La Resurrección es la culminación de la Encarnación, y también ella, como la generación del Hijo en el mundo, se realiza «por obra del Espíritu Santo». «Nosotros —afirma san Pablo en Antioquía de Pisidia— os anunciamos la buena nueva de que la promesa hecha a los padres Dios la ha cumplido en nosotros, los hijos, al resucitar a Jesús, como está escrito en los salmos: “Hijo mío eres tú; yo te he engendrado hoy”» (Hch 13, 32-33).

El don del Espíritu que el Hijo recibe en plenitud la mañana de Pascua es derramado por él en gran abundancia sobre la Iglesia. A sus discípulos, reunidos en el cenáculo, Jesús les dice: «Recibid el Espíritu Santo» (Jn 20, 22) y lo da «a través de las heridas de su crucifixión: “Les mostró las manos y el costado”» (Dominum et vivificantem, 24). La misión salvífica de Jesús se resume y se cumple en la donación del Espíritu Santo a los hombres, para llevarlos nuevamente al Padre.

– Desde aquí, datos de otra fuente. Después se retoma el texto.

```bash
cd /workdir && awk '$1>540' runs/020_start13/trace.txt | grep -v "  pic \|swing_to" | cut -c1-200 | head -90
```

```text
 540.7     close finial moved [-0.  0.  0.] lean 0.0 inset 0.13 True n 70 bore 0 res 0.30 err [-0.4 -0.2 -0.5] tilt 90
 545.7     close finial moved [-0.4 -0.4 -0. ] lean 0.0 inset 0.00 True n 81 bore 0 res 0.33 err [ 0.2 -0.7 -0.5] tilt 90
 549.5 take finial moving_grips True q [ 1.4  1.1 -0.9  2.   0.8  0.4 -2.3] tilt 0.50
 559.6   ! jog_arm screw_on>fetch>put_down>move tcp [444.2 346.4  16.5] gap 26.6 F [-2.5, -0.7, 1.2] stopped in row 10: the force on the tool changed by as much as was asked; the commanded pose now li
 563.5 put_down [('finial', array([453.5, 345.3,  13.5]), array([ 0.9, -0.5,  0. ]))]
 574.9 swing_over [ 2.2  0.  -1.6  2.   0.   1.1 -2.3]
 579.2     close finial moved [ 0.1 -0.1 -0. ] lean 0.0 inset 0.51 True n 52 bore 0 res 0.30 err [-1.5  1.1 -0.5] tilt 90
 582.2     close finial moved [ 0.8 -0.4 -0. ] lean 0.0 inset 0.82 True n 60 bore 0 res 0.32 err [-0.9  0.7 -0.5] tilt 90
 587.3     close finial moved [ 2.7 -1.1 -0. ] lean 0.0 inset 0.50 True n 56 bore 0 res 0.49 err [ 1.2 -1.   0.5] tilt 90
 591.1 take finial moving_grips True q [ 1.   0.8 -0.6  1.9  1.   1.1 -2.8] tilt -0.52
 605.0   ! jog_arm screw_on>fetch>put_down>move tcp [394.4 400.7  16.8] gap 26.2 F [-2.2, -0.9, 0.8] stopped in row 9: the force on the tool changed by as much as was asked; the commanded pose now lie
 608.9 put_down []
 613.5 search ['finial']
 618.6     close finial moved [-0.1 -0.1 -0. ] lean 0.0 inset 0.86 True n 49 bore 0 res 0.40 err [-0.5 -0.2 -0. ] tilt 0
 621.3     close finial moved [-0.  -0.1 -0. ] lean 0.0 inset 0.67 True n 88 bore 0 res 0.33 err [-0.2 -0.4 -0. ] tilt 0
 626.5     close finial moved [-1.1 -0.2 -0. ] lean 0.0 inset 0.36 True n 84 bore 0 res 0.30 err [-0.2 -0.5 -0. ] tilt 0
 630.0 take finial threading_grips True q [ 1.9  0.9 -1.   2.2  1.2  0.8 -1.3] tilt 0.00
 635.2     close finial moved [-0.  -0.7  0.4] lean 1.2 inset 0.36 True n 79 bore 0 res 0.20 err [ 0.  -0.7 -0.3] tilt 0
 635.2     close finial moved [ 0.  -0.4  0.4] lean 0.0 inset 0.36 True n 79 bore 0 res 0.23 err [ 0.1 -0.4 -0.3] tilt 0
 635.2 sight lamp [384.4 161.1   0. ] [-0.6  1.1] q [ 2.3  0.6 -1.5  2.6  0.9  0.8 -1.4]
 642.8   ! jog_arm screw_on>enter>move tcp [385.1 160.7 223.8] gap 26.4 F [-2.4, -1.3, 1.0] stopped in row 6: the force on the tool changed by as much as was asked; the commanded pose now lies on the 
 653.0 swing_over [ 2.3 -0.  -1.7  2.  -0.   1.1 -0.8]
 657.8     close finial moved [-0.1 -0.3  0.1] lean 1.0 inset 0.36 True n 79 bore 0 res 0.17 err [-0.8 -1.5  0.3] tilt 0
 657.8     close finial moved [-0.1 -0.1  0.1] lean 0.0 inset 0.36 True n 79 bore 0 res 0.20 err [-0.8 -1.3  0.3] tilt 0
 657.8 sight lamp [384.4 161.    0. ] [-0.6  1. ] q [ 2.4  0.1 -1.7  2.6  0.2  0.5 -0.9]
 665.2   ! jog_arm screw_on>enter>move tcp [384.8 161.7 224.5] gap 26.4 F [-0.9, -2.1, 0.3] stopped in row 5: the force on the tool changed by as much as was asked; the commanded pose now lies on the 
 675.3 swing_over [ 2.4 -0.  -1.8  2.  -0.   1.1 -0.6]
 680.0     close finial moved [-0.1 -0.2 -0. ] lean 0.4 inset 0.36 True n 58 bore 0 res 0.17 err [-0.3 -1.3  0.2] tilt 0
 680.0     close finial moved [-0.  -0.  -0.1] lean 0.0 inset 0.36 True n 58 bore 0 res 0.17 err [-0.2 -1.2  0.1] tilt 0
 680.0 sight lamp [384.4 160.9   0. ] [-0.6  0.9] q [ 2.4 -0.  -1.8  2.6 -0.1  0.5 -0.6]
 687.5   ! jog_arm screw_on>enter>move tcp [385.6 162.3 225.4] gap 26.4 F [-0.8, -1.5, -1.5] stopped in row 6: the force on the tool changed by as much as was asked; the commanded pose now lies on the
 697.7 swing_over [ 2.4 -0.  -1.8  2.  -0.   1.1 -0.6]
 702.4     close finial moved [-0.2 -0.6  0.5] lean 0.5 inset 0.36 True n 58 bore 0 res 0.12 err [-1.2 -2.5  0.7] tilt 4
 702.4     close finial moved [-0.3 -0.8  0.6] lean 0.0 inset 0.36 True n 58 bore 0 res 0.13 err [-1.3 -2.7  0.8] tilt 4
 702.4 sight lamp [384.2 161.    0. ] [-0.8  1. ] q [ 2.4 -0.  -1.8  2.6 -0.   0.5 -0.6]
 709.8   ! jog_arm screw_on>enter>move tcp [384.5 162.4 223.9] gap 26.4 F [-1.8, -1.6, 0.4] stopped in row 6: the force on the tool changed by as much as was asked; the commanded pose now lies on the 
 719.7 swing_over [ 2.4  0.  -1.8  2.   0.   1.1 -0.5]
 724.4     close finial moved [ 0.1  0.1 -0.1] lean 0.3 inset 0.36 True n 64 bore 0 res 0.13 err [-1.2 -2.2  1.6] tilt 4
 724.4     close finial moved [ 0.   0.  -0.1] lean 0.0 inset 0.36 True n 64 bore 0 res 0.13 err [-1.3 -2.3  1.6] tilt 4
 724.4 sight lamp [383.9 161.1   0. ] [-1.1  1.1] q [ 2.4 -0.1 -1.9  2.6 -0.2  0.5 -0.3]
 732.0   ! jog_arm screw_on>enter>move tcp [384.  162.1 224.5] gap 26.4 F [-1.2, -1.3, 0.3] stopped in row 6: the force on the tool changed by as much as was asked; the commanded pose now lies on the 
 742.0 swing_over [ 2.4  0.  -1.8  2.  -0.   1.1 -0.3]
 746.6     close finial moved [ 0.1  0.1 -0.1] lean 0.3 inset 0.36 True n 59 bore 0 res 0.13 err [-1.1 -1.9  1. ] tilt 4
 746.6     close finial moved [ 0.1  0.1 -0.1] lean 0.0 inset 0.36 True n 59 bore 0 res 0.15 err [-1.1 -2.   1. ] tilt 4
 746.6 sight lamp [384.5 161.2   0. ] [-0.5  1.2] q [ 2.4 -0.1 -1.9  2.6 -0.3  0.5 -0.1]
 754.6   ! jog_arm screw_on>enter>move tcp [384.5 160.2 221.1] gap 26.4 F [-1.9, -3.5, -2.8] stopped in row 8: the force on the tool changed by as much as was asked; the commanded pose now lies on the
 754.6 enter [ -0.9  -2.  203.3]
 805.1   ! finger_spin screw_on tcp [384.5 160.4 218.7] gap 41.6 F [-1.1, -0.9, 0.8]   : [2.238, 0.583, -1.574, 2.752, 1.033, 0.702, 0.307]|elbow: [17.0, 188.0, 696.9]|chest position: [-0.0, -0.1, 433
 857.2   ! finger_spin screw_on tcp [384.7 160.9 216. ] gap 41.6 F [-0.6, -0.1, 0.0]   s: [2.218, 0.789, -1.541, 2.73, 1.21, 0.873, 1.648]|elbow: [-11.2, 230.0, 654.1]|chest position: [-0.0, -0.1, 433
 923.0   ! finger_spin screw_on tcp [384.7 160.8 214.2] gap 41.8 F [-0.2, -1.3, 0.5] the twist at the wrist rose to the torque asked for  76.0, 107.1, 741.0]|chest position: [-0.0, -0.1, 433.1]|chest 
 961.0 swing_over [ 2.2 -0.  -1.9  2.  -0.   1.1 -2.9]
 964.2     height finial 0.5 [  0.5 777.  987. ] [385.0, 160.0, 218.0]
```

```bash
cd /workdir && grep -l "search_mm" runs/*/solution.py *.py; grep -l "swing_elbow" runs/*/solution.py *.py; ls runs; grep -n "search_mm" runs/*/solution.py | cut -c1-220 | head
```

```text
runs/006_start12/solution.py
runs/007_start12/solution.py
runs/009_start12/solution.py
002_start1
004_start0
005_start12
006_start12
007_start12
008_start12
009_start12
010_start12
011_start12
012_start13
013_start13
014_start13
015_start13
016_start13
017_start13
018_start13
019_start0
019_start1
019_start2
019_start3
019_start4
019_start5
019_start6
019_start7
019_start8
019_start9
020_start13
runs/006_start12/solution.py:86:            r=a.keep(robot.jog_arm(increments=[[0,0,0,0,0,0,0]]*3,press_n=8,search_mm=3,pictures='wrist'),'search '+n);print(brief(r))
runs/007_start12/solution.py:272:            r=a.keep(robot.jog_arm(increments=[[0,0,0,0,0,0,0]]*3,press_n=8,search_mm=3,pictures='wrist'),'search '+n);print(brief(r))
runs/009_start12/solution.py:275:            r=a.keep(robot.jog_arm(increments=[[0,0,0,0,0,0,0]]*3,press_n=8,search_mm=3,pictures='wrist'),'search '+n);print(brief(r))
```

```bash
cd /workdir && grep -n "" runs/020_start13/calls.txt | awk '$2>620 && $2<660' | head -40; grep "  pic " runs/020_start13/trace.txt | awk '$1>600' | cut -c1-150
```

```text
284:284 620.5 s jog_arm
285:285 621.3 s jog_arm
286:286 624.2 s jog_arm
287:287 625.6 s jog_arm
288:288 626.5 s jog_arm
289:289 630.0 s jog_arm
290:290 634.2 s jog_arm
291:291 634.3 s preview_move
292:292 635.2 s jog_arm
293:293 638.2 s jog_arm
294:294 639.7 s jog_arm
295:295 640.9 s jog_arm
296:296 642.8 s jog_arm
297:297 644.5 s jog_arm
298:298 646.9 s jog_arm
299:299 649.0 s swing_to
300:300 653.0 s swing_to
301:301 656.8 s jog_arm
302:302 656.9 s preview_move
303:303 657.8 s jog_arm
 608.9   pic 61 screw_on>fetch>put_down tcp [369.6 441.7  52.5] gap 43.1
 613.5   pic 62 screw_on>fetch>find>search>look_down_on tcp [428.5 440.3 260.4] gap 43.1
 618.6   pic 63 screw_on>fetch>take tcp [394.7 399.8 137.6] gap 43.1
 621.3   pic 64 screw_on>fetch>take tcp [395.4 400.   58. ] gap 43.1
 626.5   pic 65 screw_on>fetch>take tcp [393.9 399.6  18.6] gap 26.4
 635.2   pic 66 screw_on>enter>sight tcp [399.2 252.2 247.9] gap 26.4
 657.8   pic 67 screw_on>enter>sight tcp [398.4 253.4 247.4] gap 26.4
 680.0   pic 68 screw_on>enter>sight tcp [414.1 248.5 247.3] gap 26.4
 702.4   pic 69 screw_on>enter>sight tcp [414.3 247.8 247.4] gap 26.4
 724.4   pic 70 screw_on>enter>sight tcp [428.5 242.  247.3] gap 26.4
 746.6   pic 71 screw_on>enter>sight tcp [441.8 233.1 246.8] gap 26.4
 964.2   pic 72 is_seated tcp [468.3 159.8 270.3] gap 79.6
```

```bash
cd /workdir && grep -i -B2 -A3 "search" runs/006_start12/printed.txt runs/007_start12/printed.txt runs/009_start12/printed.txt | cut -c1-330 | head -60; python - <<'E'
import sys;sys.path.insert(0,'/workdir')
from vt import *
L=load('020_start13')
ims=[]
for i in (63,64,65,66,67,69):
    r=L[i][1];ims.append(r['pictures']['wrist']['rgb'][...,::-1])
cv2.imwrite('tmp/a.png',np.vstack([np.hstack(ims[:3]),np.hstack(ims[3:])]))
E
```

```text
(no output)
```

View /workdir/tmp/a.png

5. Si la gran obra del Espíritu Santo es la Pascua del Señor Jesús, misterio de sufrimiento y de gloria, también los discípulos de Cristo, por el don del Espíritu, pueden sufrir con amor y convertir la cruz en el camino a la luz: «per crucem ad lucem». El Espíritu del Hijo nos da la gracia de tener los mismos sentimientos de Cristo y amar como él amó, hasta dar la vida por los hermanos: «Él dio su vida por nosotros, y también nosotros debemos dar la vida por nuestros hermanos» (1 Jn 3, 16).

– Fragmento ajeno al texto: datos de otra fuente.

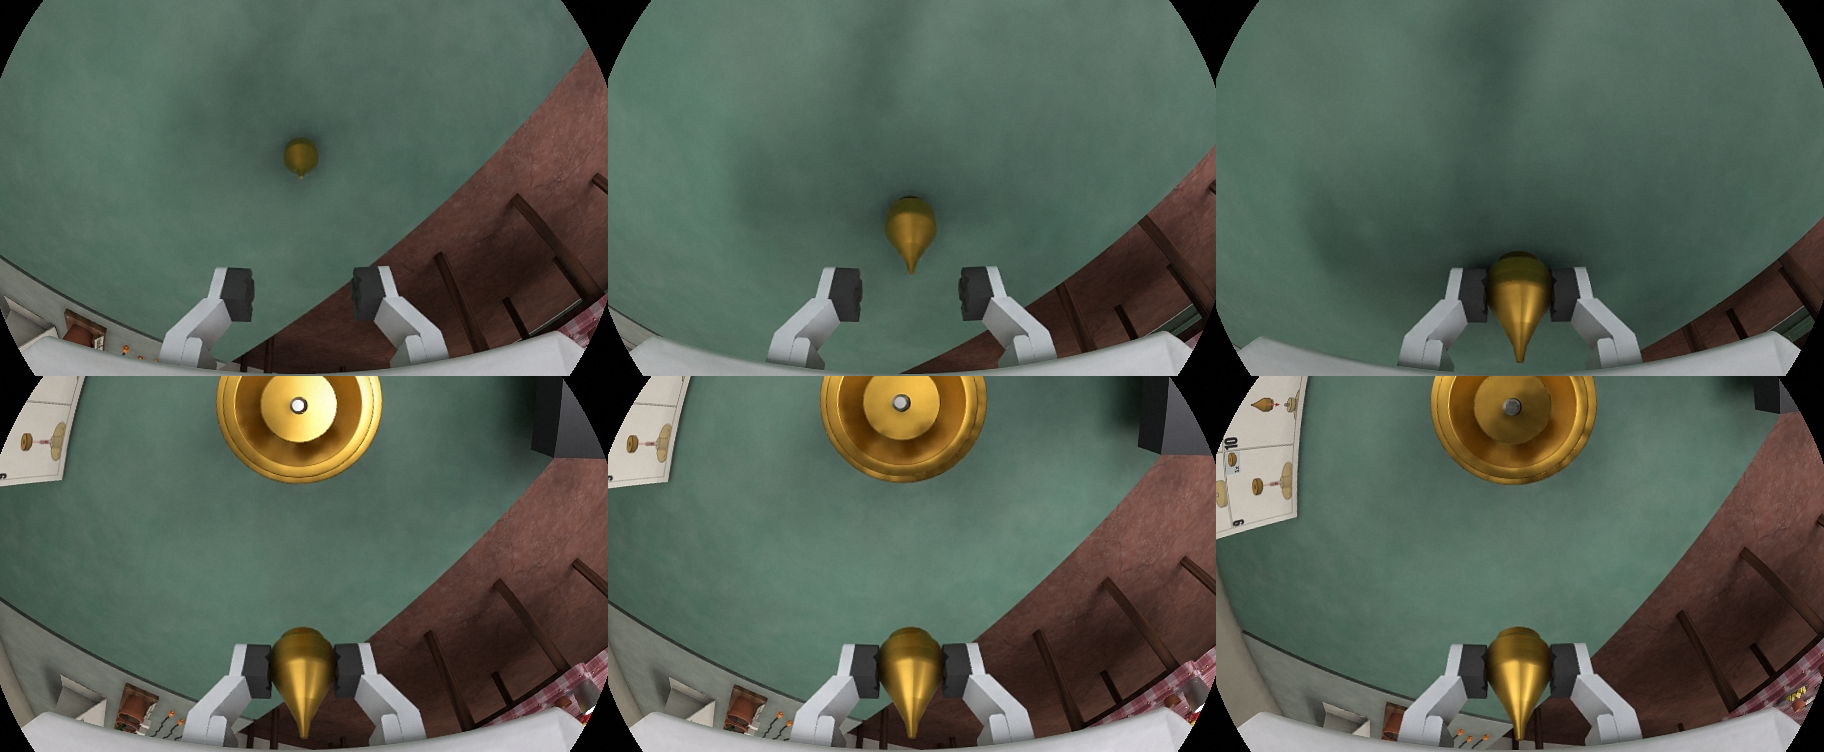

Al darnos su Espíritu, Cristo entra en nuestra vida, para que cada uno de nosotros pueda decir, como san Pablo: «Ya no vivo yo, sino que es Cristo quien vive en mí» (Ga 2, 20). Toda la vida se transforma así en una continua Pascua, un paso incesante de la muerte a la vida, hasta la última Pascua, cuando pasaremos también nosotros con Jesús y como Jesús «de este mundo al Padre» (Jn 13, 1). En efecto, como afirma san Ireneo de Lyon, «los que han recibido y tienen el Espíritu de Dios son llevados al Verbo, es decir, al Hijo, y el Hijo los acoge y los presenta al Padre, y el Padre les da la incorruptibilidad» (Demonstr. Ap., 7).